Experientially, the reader will find an anthological collection of reflections revealing the “appearance of the Kingdom appearing” as related through an eclectic array of devotional expressions. The expressions that emerge in the heart and mind of the reader remain to be written.

The project’s mission and vision are posited below based on the conclusion that the psychically transformative union in holy friendship with St. Joan of Arc, through the values learned from St. Thérèse, reflects a royal French Magdalenian spirituality. It must be constituted in the intellectual and devotional life of the soul, faithfully within the framework of the Church's teachings and the spirit of True Devotion to the Blessed Virgin.
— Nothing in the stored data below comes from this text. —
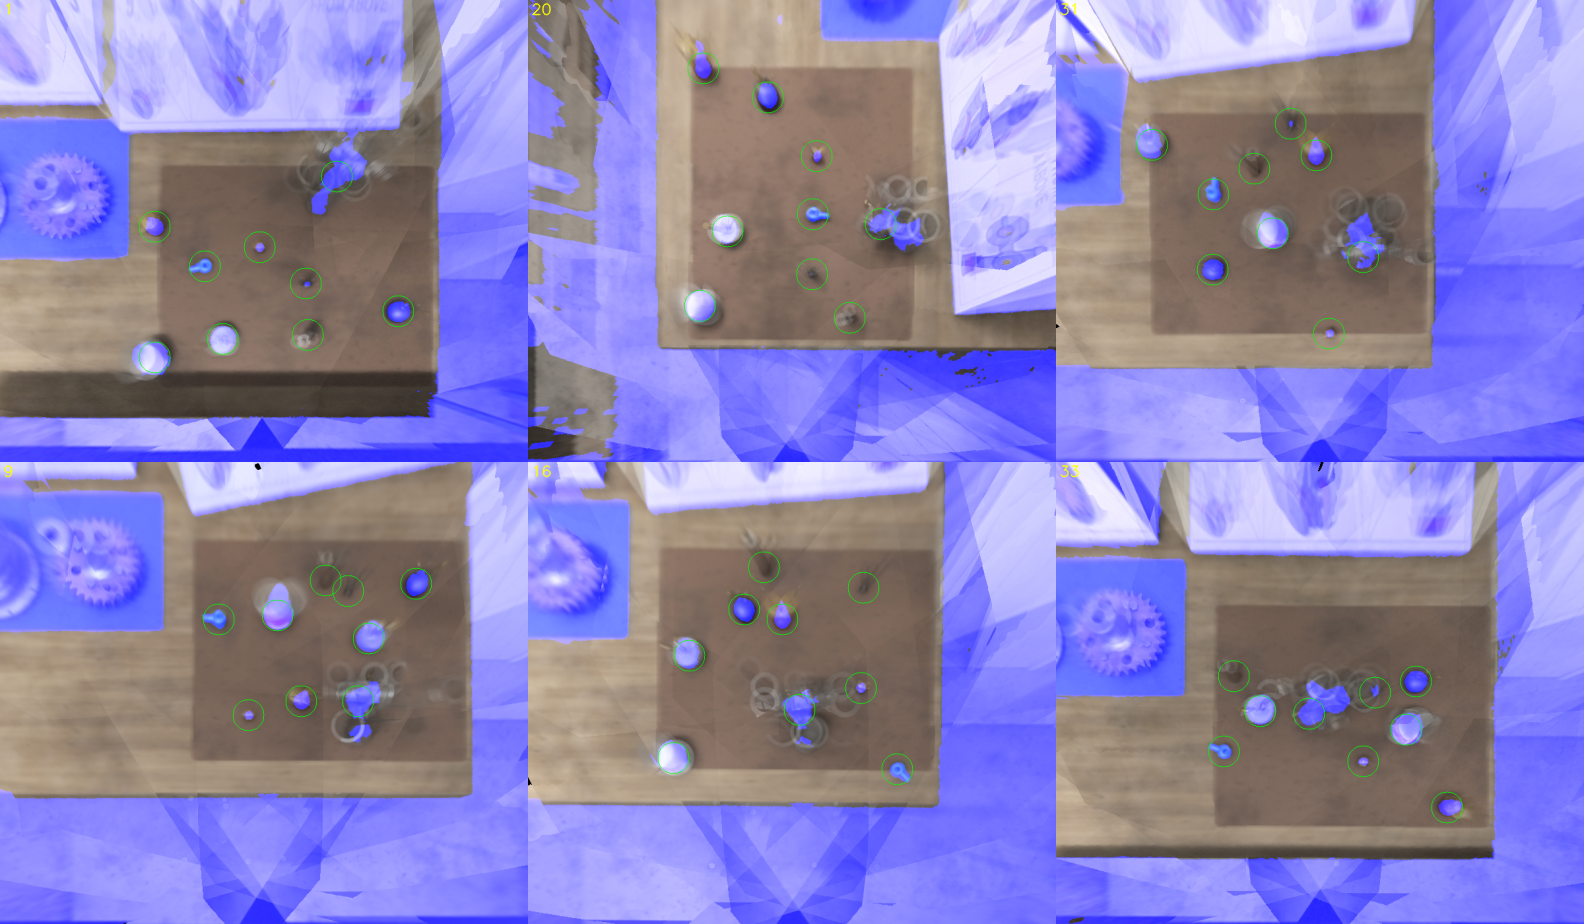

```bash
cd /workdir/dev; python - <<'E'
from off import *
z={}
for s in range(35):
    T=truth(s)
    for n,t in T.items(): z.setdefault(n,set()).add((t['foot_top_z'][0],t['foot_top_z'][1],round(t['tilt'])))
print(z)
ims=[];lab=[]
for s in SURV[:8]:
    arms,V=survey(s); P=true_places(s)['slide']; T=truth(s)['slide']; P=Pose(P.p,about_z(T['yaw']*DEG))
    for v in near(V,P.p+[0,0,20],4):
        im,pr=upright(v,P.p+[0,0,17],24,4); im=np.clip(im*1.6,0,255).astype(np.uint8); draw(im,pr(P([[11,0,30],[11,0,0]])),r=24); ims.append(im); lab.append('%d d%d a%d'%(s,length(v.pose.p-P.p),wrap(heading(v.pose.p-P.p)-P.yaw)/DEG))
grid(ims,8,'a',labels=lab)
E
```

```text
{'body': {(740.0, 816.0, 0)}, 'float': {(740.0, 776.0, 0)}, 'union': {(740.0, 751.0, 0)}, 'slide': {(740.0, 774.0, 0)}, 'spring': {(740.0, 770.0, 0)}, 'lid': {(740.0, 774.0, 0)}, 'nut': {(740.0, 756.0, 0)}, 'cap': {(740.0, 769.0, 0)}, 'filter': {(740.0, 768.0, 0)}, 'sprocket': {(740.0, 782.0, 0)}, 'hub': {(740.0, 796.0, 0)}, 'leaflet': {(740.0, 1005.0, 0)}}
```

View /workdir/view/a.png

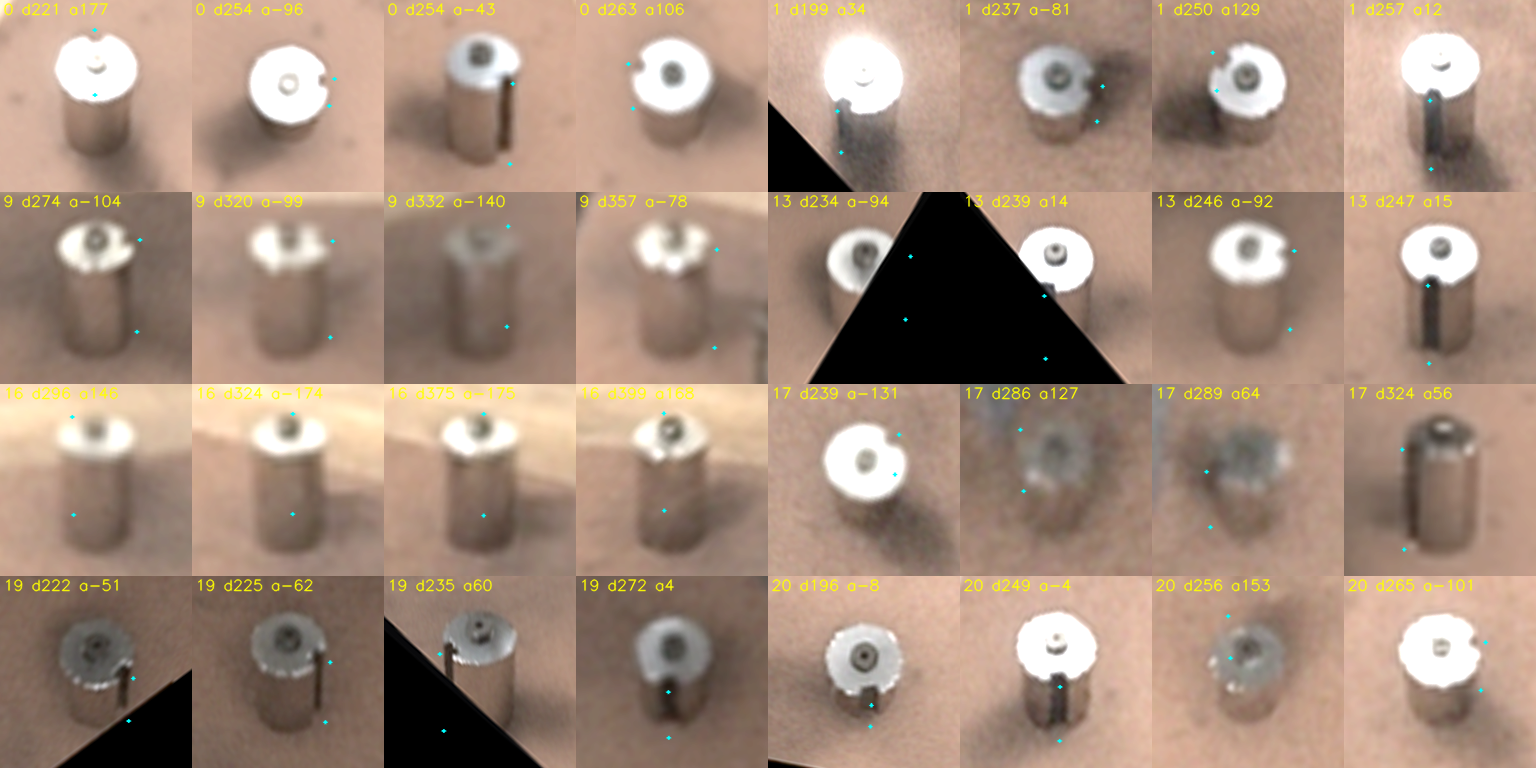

The Vision and Mission of Mystical France

Blessed by the grace of slavery to the Blessed Virgin Mary, the heir to Mystical France receives a call to the combined hearts of St. Joan of Arc and St. Thérèse of Lisieux through the Holy Spirit. We unite in being with our saintly sisters in alethic wonder to participate in their mission.

Our relationship to grace is as royal heirs to Magdalene’s mystical kingdom, the radiance of which shimmers throughout the French royal hearts of St. Joan of Arc and St. Thérèse of Lisieux. The unconcealment of the gift happens through the influence of the life of St. Joan of Arc, Thérèsian Carmelite spirituality, the holy tradition of Mary Magdalene in France, and the philosophical lens of St. Edith Stein. The horizon of efficacious grace is Faith, Hope, and Love "on earth as it is in Heaven" through the majesty of French Catholic spirituality and holy devotion to St. Mary Magdalene on the shores of Provence.

Vision

The Vision of Mystical France is the combined hearts of St. Joan of Arc and St. Thérèse of Lisieux refulgent as an alethic prism through which the Holy Spirit unconceals the glorified syntax of Magdalene's heart, the gestalt of Our Lady’s Catholic and Royal France, throughout the world.

Mission

The Mission of Mystical France is to project the heavenly light of Christ in St. Joan and St. Thérèse’s glimmering combined hearts into all hearts worldwide by giving testimony to that light as being in the world. The resulting alethic transformation in our hearts in the world becomes a transcending stairway to Magdalene's mystical mode of being, the gestalt of France in Heaven. The result is the fulfillment of our consecration to the Blessed Virgin Mary, in whose Immaculate Heart this kingdom resides. It is the abandonment of our lives to the prayer Our Lord taught us, “Thy Kingdom come, Thy will be done, on earth as it is in heaven” (Matthew 6: 9-13). It is to “seek first the kingdom” (Matthew 6:33).

Method

The method of Mystical France is alethic discovery framed by Catholic doctrine. It is to “contemplate how we think” in our faith to better “see what we have already seen”8 through a single-minded devotion to the mission of the combined hearts within the context of the magisterial teachings of the Catholic Church. Devotion in this sense means to receive, record, interpret, assert, and articulate what these saints give us faithfully and prayerfully. This method of contemplative discourse is our "journey" with the saints.

Goal

Our goal is “descriptive fidelity” to what St. Joan and St. Thérèse give us "precisely as it is given, and within the limits of how it is given.”9

Outcome

The outcome we seek through the shimmering combined hearts is a mystical friendship with St. Joan, St. Thérèse, St. Mary Magdalene, and a sharing in their abiding union with Jesus Christ and the Blessed Virgin Mary.


1

Matthew 13:45-46. The Didache Bible - with Commentaries Based on the Catechism of the Catholic Church. Ignatius Bible Edition. San Francisco CA: Midwest Theological Forum - Ignatius Press, n.d.

2

“I want to console you for the ingratitude of the wicked, and I beg of you to take away my freedom to dis­please you. If through weakness I sometimes fall, may your Divine Glance cleanse my soul immediately, consuming all my imperfections like the fire that transforms everything into itself.”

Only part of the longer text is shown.